Между тем технический багаж квант-инженера (смесь прикладной математики, инженерии и статистики), в придачу к активной практике, оказался очень полезным для того, кто задумал сделаться философом[12]. Во-первых, когда на протяжении пары десятков лет подвергаешь эмпирическому анализу широкий спектр данных и на основании этого анализа принимаешь рискованные решения, то без труда замечаешь в структуре мира те элементы, которых не видит платонизирующий «мыслитель», чересчур замороченный и запуганный. Во-вторых, учишься мыслить формально и систематически, вместо того чтобы увязать в частностях. И наконец приходишь к заключению, что философия истории и эпистемология (философия знания) неотделимы от эмпирического исследования временного ряда данных, то есть последовательности чисел во времени, своего рода исторического документа, содержащего цифры вместо слов. А числа легко обработать с помощью компьютера. Анализ исторических данных показывает, что история движется вперед, а не назад и что в действительности она хаотичнее, чем в рассказах хронистов. И эпистемология, и философия истории, и статистика ставят своей целью постижение сути фактов, исследование механизмов, их порождающих, и отделение исторических закономерностей от совпадений. Они все апеллируют к знанию, хотя и располагаются, так сказать, в разных корпусах учреждения.
Независимость в образной форме
В ту ночь, 19 октября 1987 года, я проспал двенадцать часов.

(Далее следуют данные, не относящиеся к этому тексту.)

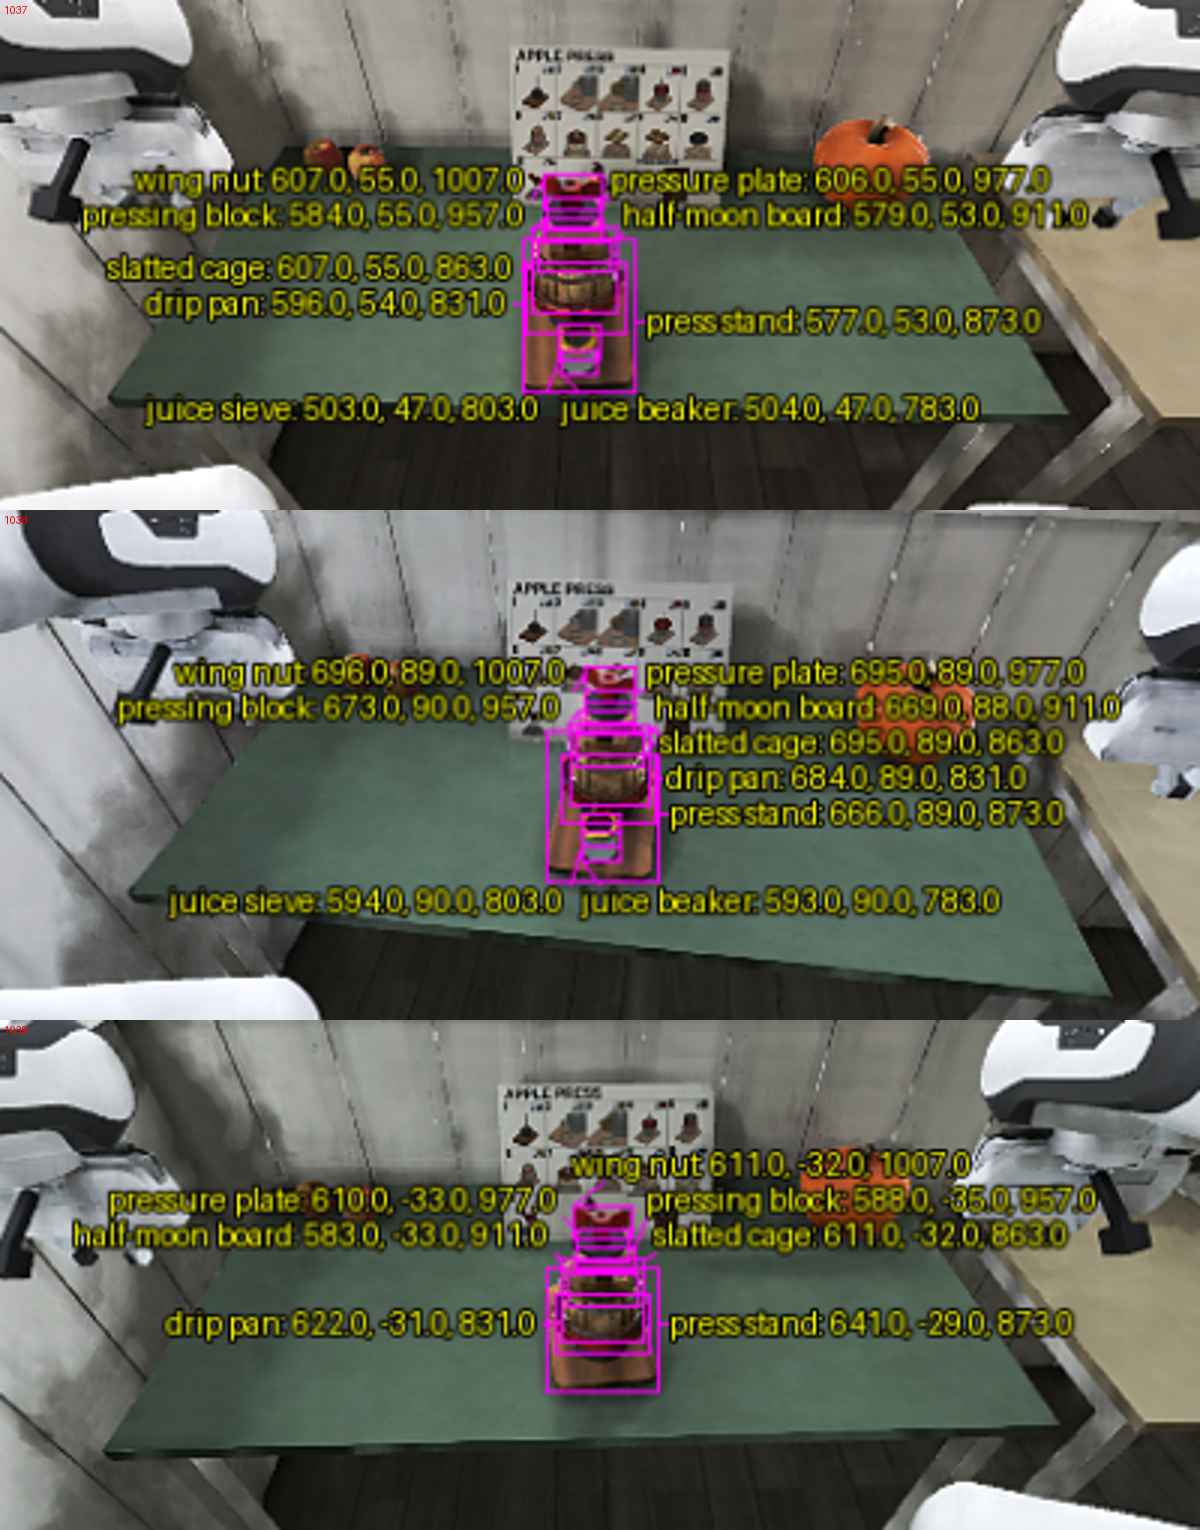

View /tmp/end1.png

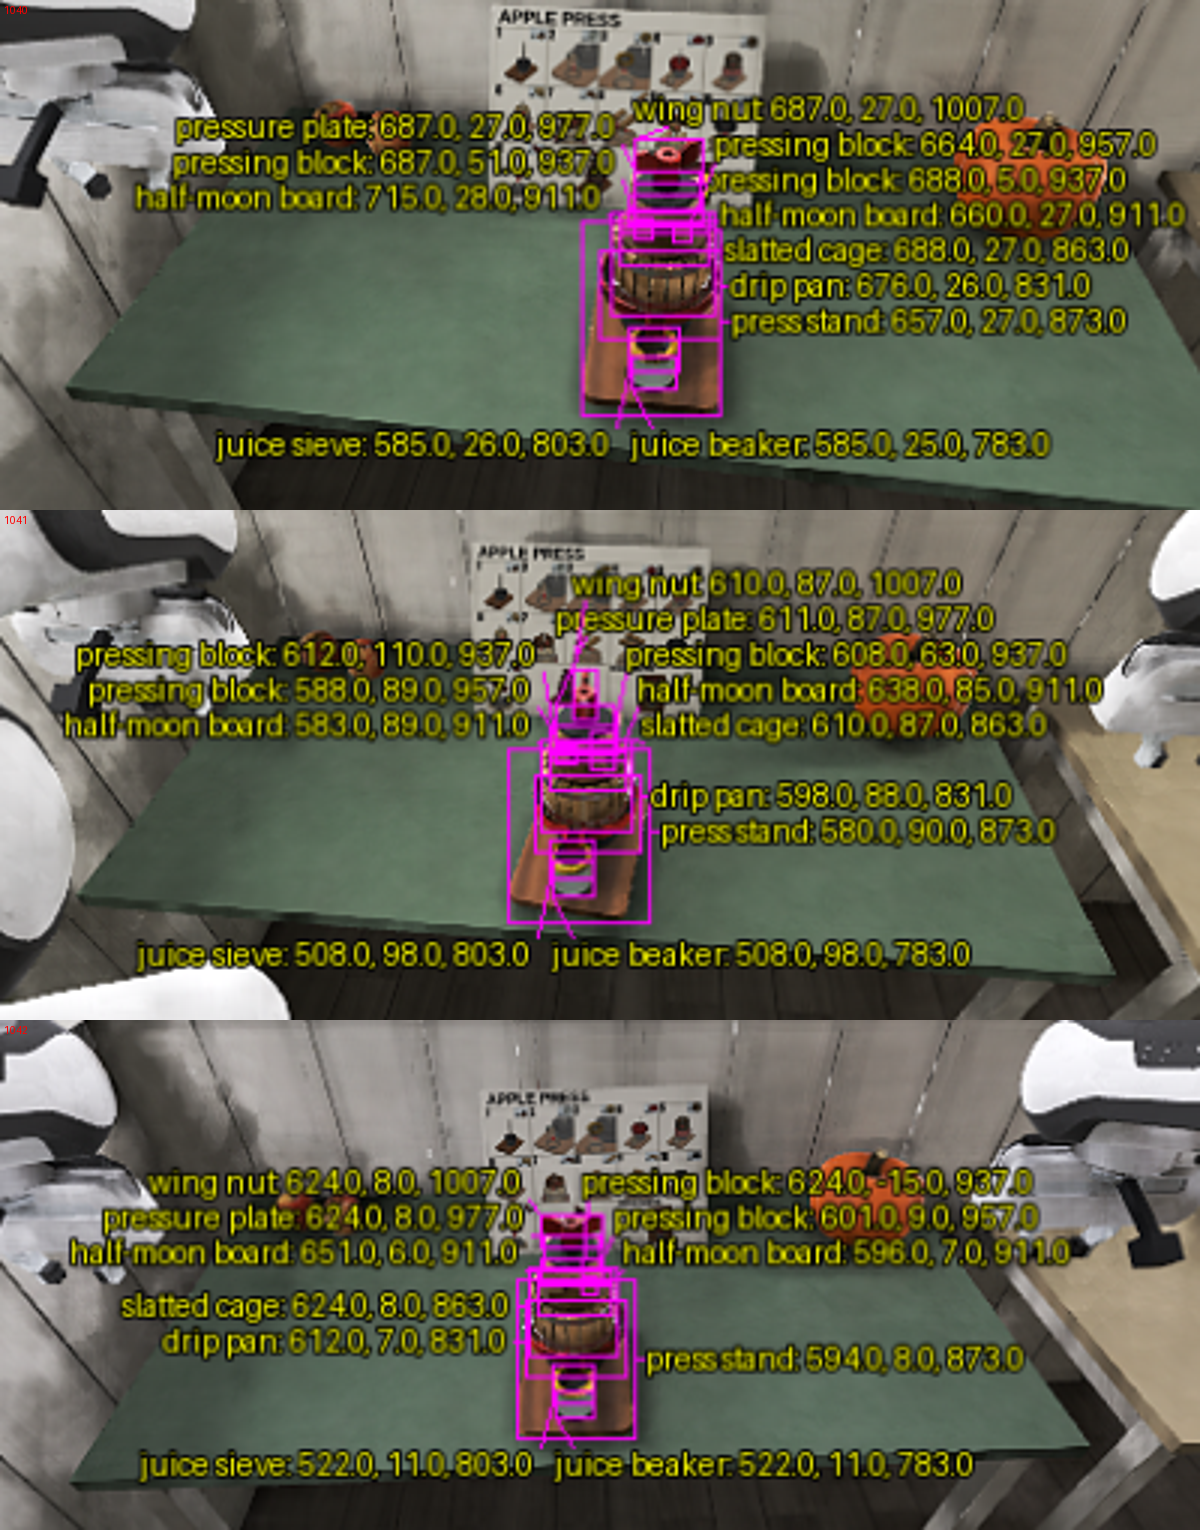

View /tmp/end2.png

Трудно было сказать моим друзьям, так или иначе пострадавшим от краха, об этом чувстве торжества. Бонусы в те времена были во много раз меньше нынешних, но если бы мой работодатель, «Фёрст Бостон», и финансовая система в целом продержались до конца года, я получил бы свой дивиденд. Иногда это называется «в ж… деньги!», что вопреки грубости выражения означает следующее: вы можете жить-поживать как викторианский джентльмен, не обремененный необходимостью служить. Это психологический буфер: капитал не настолько велик, чтобы превратить вас в никчемного богача, но достаточен, чтобы позволить вам заняться чем-то другим, не особенно беспокоясь о финансовом вознаграждении. Он защищает вас от умственной проституции и освобождает от давления извне — любого давления, (Независимость — понятие относительное: меня всегда поражало количество людей, которых астрономические доходы превращают в совершенных лакеев, все усиленнее лебезящих перед клиентами и работодателями и все больше пожираемых страстью к наживе.) Пусть не слишком солидное, это вспомоществование в буквальном смысле слова излечило меня от каких бы то ни было финансовых амбиций — оно взывало к моей совести всякий раз, когда я отвлекался от ученых занятий ради материальной выгоды. Заметьте, что восклицание «в ж… деньги!» отлично соотносится с восхитительной возможностью произнести эту короткую фразу перед тем, как вы положите телефонную трубку.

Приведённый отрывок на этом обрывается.